User avatar #25 - zuflux ONLINE (12/15/2012) [-]
You aremicans should feel lucky. I mean, most of why people get killed so often from guns, are because of the major paranoia inducing newscasting. Sure, the gun laws are kinda liberal, and over here in Norway, the laws are very strict what regarding guns.

But then again, we have very few deaths by guns, or news corporations only covering killings, and gun cases.
#26 to #25 - qwermy (12/17/2012) [-]
Oh, really. Tell me more about how your strict gun laws stopped this guy from killing a lot of people.
User avatar #27 to #26 - zuflux ONLINE (12/17/2012) [-]
I'm not saying it's not possible. Black market.

But it is however, proven, that the media in the US cover cases that has the highest 'shock' value, and hence the term 'sensationalism.' When this is th eonly thing people see in the news, they're frightened, and turn to guns.

Another thing is, tha we have a more peacfull mentality about crimes, and we also have support structures in place to help those who have strayed, or have need for help.

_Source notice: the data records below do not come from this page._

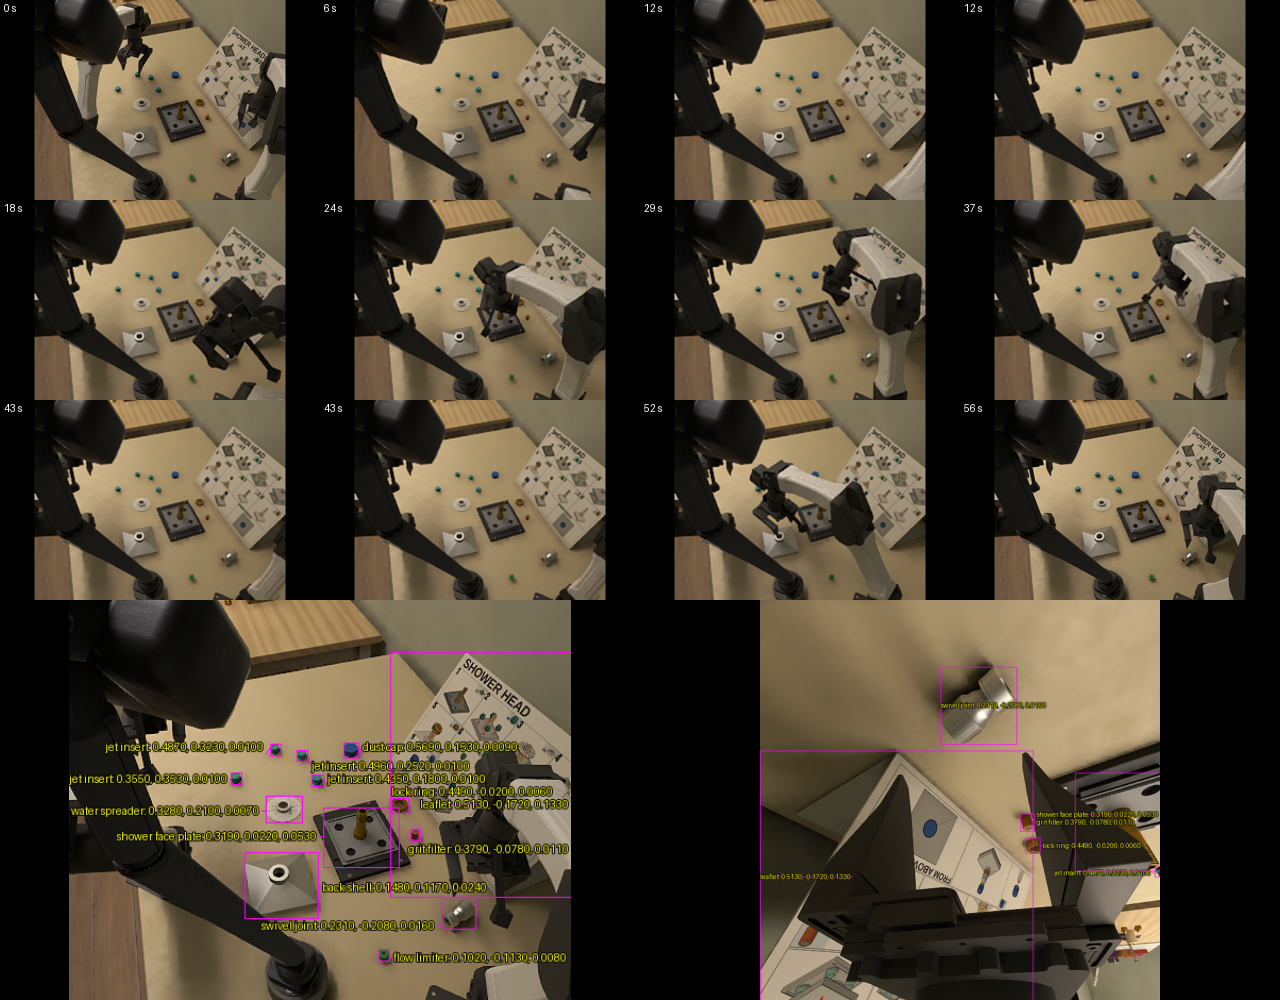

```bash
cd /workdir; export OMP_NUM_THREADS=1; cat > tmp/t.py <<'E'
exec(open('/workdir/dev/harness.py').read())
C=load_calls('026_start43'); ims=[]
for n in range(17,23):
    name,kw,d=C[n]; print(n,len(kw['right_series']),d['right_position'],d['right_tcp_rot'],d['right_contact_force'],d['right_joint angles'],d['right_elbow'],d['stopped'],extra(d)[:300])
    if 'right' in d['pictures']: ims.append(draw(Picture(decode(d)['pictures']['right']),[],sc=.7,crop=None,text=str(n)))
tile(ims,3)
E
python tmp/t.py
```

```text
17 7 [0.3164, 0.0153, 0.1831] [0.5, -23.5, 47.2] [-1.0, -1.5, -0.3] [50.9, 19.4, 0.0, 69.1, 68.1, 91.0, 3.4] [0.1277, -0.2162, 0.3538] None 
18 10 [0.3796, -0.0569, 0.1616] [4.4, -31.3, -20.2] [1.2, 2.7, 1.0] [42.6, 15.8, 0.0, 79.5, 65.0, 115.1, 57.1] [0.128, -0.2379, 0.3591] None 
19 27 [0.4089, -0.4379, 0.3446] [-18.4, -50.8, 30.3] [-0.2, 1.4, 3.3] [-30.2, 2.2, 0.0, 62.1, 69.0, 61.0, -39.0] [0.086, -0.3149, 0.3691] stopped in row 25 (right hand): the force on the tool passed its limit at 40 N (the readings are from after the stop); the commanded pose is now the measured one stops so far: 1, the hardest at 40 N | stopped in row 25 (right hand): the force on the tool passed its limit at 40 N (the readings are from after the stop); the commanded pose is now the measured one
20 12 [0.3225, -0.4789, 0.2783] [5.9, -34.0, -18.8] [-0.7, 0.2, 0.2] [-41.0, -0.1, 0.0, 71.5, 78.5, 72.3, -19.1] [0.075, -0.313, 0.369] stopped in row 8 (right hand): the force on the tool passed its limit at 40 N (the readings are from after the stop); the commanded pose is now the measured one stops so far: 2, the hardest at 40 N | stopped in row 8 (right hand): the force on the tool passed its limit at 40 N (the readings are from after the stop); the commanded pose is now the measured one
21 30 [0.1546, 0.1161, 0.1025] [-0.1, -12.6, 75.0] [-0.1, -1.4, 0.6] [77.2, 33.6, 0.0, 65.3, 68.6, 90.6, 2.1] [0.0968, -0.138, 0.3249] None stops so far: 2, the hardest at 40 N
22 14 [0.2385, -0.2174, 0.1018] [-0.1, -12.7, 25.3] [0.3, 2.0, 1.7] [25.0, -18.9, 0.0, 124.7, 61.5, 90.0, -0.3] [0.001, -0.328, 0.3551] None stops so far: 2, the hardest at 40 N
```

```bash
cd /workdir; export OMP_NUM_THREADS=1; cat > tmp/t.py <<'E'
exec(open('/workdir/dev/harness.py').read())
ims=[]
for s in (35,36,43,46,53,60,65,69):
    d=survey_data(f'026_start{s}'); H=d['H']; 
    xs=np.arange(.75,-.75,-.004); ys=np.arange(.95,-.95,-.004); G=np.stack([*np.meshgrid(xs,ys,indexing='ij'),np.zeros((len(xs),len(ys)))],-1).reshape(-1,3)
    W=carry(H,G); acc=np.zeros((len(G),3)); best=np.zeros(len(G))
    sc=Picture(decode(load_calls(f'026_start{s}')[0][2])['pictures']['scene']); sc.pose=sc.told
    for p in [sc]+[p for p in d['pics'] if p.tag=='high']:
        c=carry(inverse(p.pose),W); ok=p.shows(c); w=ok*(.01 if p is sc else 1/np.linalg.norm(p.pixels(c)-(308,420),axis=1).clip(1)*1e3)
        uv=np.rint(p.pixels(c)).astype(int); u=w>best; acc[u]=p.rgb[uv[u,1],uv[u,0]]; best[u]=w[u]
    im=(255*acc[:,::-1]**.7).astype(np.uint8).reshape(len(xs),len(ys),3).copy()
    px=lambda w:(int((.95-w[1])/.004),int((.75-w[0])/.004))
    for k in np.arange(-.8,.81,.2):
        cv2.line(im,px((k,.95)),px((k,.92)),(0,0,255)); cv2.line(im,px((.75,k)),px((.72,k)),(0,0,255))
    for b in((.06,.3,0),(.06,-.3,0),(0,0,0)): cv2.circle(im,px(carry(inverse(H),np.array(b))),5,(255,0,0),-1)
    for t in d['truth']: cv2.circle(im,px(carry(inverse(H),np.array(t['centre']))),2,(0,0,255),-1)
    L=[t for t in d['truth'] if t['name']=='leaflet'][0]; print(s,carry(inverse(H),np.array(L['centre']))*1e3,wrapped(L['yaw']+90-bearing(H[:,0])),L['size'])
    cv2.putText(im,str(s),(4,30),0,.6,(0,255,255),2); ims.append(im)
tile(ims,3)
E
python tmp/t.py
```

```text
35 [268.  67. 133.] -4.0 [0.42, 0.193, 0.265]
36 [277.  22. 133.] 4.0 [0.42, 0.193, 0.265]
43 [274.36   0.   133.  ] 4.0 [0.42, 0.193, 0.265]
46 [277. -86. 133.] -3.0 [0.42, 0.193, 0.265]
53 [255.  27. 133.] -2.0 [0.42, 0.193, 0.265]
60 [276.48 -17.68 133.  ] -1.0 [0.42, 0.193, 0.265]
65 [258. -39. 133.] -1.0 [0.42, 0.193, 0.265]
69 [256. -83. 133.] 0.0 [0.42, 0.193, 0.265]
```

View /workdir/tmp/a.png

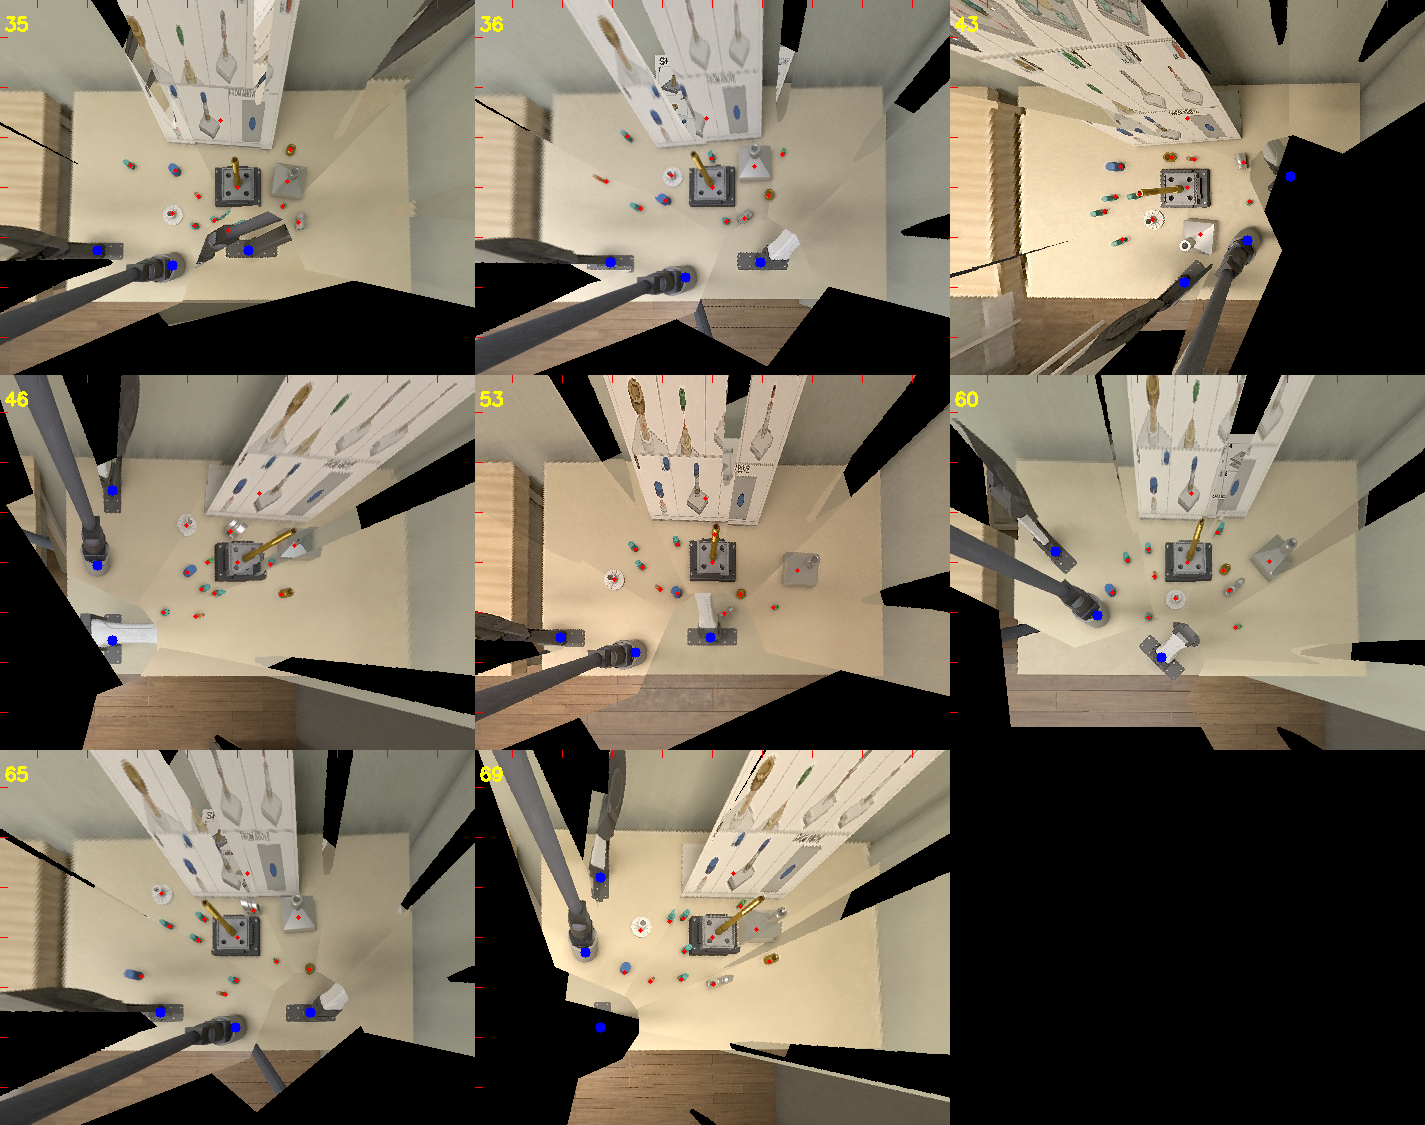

To a sad, lonely, suicidal person in the US, the best option is suicide, but to be remembered, you gotta do something horrible.

ABB wanted to be remembered as a horrible person. And all the attention he got, was just what he wanted.
User avatar #17 - festan (09/02/2012) [-]
I live in Canada, love guns, and everything about them, such as mechanisms and so on. However, I'm not sure how to get a gun licence, or what guns are legal to own, and i can imagine that they would be limited to hunting rifles, shotguns, etc. I am hoping to maybe get a few handguns and an assault rifle, but I'm not sure where to get them or if they are even legal. Anyone from Canada know the gun laws well?